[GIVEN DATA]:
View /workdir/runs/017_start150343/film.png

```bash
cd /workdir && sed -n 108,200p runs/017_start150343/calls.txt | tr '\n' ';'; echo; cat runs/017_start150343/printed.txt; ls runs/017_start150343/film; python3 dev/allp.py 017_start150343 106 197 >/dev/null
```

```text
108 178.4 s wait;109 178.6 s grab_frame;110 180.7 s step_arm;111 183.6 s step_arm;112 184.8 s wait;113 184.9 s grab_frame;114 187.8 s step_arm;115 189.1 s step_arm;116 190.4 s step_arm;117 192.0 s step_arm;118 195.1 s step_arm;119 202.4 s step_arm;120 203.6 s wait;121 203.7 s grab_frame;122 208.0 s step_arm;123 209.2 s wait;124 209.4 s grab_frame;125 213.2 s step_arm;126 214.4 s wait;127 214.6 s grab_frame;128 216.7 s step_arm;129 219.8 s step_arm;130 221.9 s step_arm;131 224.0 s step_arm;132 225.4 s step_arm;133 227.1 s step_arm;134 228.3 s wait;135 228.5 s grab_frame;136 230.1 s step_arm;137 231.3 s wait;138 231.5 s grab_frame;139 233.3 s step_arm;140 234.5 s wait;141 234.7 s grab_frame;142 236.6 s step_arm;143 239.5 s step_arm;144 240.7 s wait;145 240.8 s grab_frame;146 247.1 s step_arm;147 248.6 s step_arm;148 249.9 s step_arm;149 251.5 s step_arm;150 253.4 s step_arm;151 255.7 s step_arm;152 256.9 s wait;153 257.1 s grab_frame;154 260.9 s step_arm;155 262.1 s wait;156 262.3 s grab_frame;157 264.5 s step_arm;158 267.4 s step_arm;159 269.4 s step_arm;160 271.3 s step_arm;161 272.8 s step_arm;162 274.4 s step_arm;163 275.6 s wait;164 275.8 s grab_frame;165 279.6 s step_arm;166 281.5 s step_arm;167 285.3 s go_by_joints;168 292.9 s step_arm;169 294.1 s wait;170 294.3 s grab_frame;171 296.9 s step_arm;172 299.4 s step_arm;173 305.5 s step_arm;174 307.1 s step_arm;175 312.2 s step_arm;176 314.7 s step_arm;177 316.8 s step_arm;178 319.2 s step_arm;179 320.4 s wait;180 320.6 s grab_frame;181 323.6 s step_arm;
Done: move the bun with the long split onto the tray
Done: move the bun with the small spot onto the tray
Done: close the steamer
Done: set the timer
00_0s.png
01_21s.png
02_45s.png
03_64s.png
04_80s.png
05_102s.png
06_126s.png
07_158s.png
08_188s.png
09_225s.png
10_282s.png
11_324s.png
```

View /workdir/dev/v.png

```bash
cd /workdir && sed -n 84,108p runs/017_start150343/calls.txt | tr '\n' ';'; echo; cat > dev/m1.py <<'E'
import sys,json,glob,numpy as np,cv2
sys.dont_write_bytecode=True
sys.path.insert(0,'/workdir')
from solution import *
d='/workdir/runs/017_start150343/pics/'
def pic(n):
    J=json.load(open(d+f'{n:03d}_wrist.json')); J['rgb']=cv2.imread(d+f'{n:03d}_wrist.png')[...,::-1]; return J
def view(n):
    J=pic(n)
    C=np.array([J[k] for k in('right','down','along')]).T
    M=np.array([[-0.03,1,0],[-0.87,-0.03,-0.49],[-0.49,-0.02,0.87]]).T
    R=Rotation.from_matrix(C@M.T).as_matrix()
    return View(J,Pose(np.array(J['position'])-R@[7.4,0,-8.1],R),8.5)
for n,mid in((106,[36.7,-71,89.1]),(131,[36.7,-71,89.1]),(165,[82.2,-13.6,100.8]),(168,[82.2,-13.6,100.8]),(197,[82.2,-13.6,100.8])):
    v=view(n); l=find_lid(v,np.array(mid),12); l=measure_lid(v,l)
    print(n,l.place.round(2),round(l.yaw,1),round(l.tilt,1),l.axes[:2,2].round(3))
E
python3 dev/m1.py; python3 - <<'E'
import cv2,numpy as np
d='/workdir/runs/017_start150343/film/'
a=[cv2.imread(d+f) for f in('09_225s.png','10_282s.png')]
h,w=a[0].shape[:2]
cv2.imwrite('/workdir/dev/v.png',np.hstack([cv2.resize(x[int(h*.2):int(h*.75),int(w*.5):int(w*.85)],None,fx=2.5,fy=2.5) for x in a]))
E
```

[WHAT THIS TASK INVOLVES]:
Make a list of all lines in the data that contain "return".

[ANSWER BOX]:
    J=json.load(open(d+f'{n:03d}_wrist.json')); J['rgb']=cv2.imread(d+f'{n:03d}_wrist.png')[...,::-1]; return J
    return View(J,Pose(np.array(J['position'])-R@[7.4,0,-8.1],R),8.5)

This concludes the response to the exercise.